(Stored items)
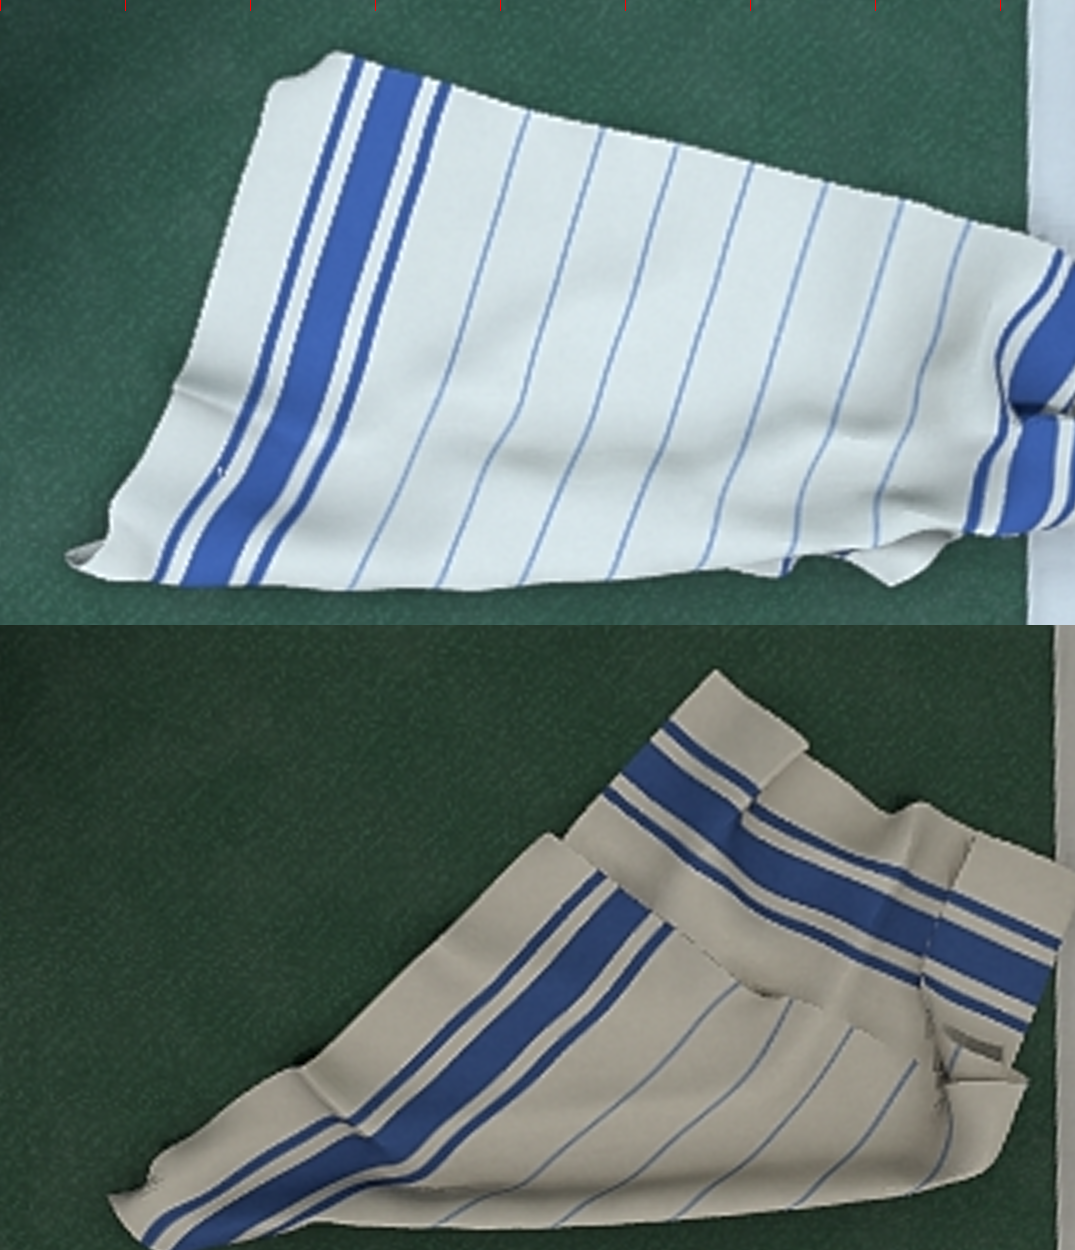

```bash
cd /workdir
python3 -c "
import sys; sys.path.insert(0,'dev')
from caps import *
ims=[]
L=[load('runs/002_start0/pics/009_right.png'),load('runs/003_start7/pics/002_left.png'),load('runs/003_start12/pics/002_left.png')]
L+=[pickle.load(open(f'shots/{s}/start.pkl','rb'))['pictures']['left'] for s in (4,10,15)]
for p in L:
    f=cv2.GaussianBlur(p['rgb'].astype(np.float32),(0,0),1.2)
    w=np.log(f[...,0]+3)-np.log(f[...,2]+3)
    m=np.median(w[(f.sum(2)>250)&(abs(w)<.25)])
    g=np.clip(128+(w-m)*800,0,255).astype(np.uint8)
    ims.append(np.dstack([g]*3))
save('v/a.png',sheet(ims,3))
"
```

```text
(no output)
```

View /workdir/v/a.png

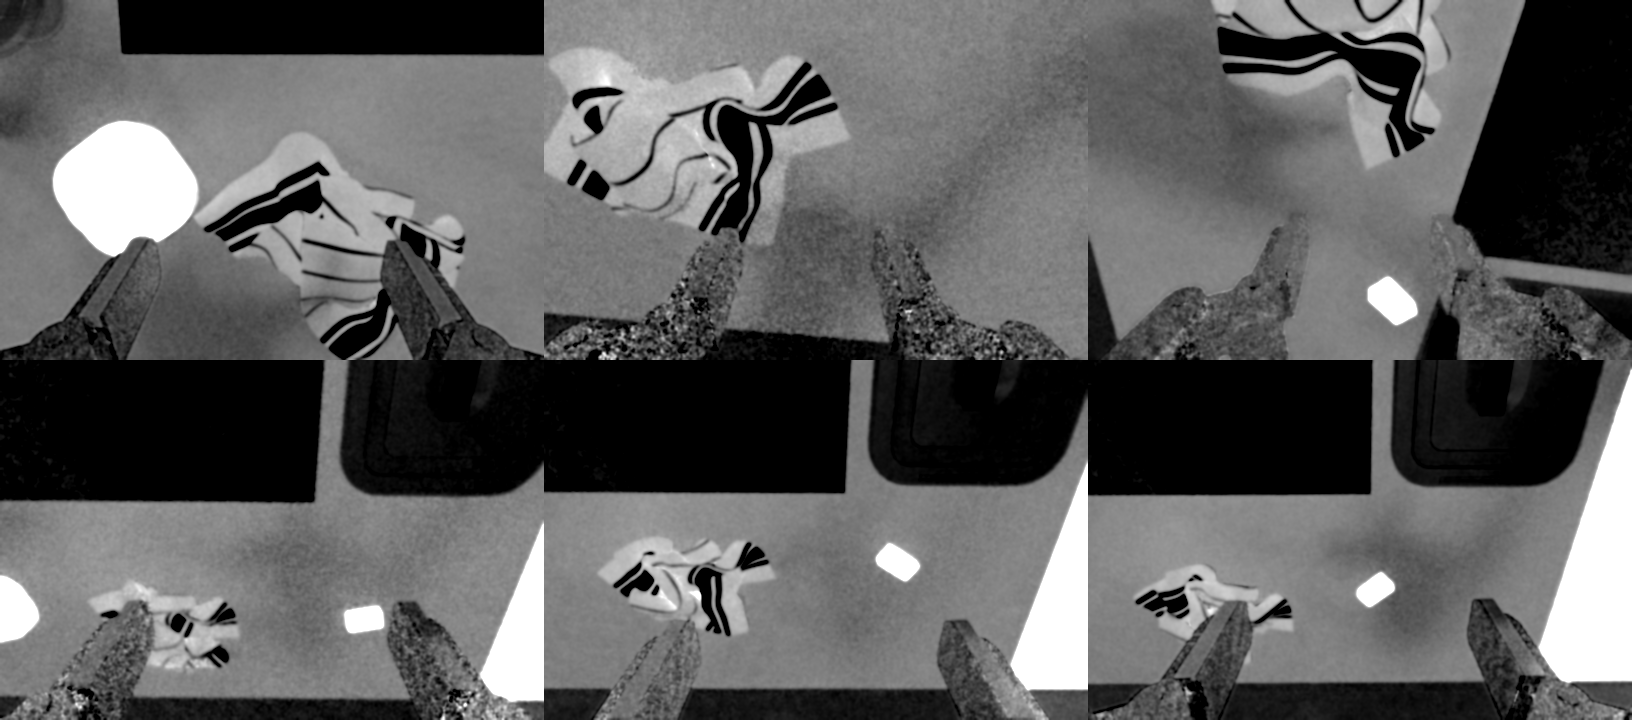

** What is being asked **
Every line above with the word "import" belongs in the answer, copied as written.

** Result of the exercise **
import sys; sys.path.insert(0,'dev')
from caps import *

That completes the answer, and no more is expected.